Reputation: 337
I wrote a very simple program with one Activity that contains a fragment. I made the Fragment constructor to be private and i'm using static newInstance() method to return the fragment. The problem start when i'm rotating the phone. I'm getting an exception that says:
Unable to start activity ComponentInfo{com.example.todeleteimmediatley/com.example.MainActivity}: androidx.fragment.app.Fragment$InstantiationException: Unable to instantiate fragment com.example.DatesFragment: could not find Fragment constructor
I debuged the program and saw that the exception is in the first line in onCreate method (when calling to super.onCreate()). Someone can explain me why the Fragment must have a constructor and why the exception occurs in the super.onCreate() phase?
Upvotes: 4
Views: 588
Reputation: 14173
In Java
If a class does not define any constructor, then at compile-time, the compiler will generate a constructor that has no arguments (we usually called it as default constructor, no-argument constructor or zero-argument constructor).
If a class defines any constructor that has arguments, then at compile-time, the compiler will not generate a default constructor.
Someone can explain me why the Fragment must have a constructor?
You don't need to define a construtor if your fragment does not receive any parameter.

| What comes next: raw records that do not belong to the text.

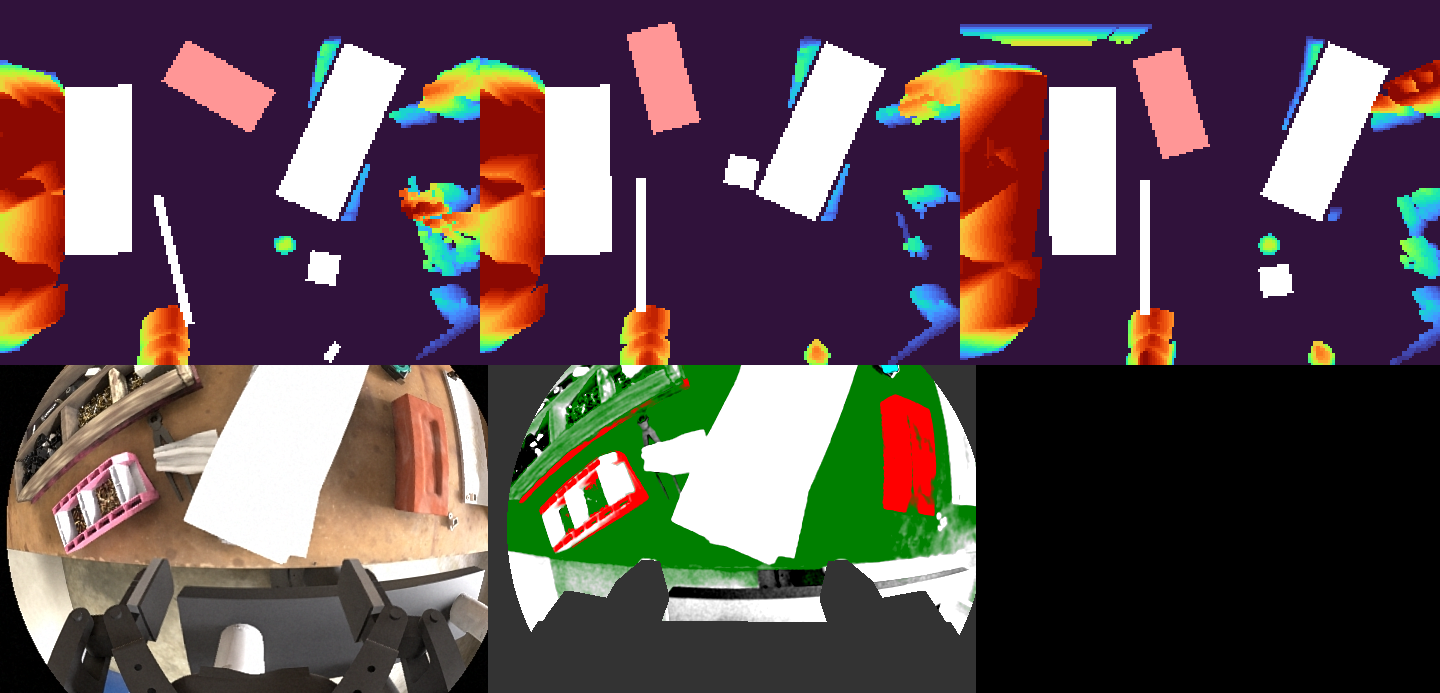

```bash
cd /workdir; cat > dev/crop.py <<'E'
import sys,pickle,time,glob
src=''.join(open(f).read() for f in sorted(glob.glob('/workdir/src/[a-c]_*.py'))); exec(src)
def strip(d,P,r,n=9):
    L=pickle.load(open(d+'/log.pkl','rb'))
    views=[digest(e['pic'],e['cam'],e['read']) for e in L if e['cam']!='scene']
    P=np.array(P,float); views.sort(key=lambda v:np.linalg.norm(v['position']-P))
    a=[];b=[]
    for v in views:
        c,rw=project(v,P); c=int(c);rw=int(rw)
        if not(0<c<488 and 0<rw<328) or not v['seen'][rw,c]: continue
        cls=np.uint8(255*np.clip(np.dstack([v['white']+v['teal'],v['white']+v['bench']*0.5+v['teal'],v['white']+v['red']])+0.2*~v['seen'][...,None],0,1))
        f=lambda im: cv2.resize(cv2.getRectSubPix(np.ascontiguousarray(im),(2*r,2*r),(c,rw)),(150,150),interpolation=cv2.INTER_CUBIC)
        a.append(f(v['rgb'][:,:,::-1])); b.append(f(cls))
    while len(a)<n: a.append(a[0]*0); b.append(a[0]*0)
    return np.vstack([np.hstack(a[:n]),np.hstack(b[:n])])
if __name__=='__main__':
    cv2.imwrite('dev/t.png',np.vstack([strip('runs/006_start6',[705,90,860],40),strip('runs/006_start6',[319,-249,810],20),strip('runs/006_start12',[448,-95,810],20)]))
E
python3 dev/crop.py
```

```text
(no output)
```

Why the exception occurs in the super.onCreate() phase?
In Android, there are several scenarios when the system needs to re-create an activity, such as.
When configuration changed, such as users rotate screen orientation or change language.
When the system is on low memory
When re-creating an activity, the system will create a new instance of the activity, then call activity lifecycle, the first one will be onCreate()
callback. In your activity (for example MainActivity), you need to call super.onCreate()
of its parent. This statement will restore all fragments (such as DatesFragment in your case) that managed by the activity.
Because this is a new instance of MainActivity, so it needs to create a new instance of all managed fragments as well (including DatesFragment). To do that they will invoke the default argument constructor.
But in DatesFragment you made the default constructor is private, which means it only accessed inside that class, there is no way the system can invoke the constructor of DatesFragment class, so they throw InstantiationException.
Solution:
If your fragment does not receive any parameter, don't define any constructor
If you need to pass parameters to your fragment, then use default constructor along with setArguments(Bundle)
Upvotes: 1
Reputation: 54204
When you rotate your device, your Activity
will be destroyed and recreated. Part of this is destroying and recreating any Fragment
s that your Activity is hosting.
During the recreation step, the Android framework needs to instantiate a new instance of your Fragment
. By default, it does so by invoking your Fragment's no-argument constructor. This means that this constructor must (a) exist and (b) be public
.
This recreation of Fragments is triggered by the super.onCreate()
of your Activity.
The general recommendation is to create a newInstance()
factory method (as you have done), but to leave the default constructor alone (i.e., do not make it private
). Yes, this means that it is still possible for someone to call the constructor directly, which you don't want, but it is required if you don't want to get involved with FragmentFactory
.
Does it mean that in onCreate I should check if the container already contain a Fragment before adding and commiting? Because as I understand from you,the onCreate().super will restore the old Fragment.
My recommendation here is to only commit the Fragment transaction once, the first time your Activity starts up. Generally, this is achieved by checking that the savedInstanceState
Bundle is null before committing the transaction:
if (savedInstanceState == null) {
getSupportFragmentManager().beginTransaction()
.replace(R.id.foo, FooFragment.newInstance(...))
.commit();
}
Because your Fragments are part of the instance state of your Activity, any recreation (any time savedInstanceState
is not null
) will be handled for you automatically.
Why it is better In newInstance method to add the information that the Fragment needs to the Bundle and not to store them as a members(attributes) of the Fragment?
Everything comes back to the fact that the Android framework needs to create a new instance of your Fragment. If you simply have member fields on your Fragment that you set, the Android framework will not be aware of these and will have no way to save or restore them.
However, the arguments
Bundle is something that Android does know about. Arguments are considered part of the Fragment's instance state (and therefore part of the containing Activity's instance state), and will be automatically saved and restored. That is why you can only put certain types of data into the arguments
Bundle; Android only knows how to "write" and "read" certain types of data during this recreation process.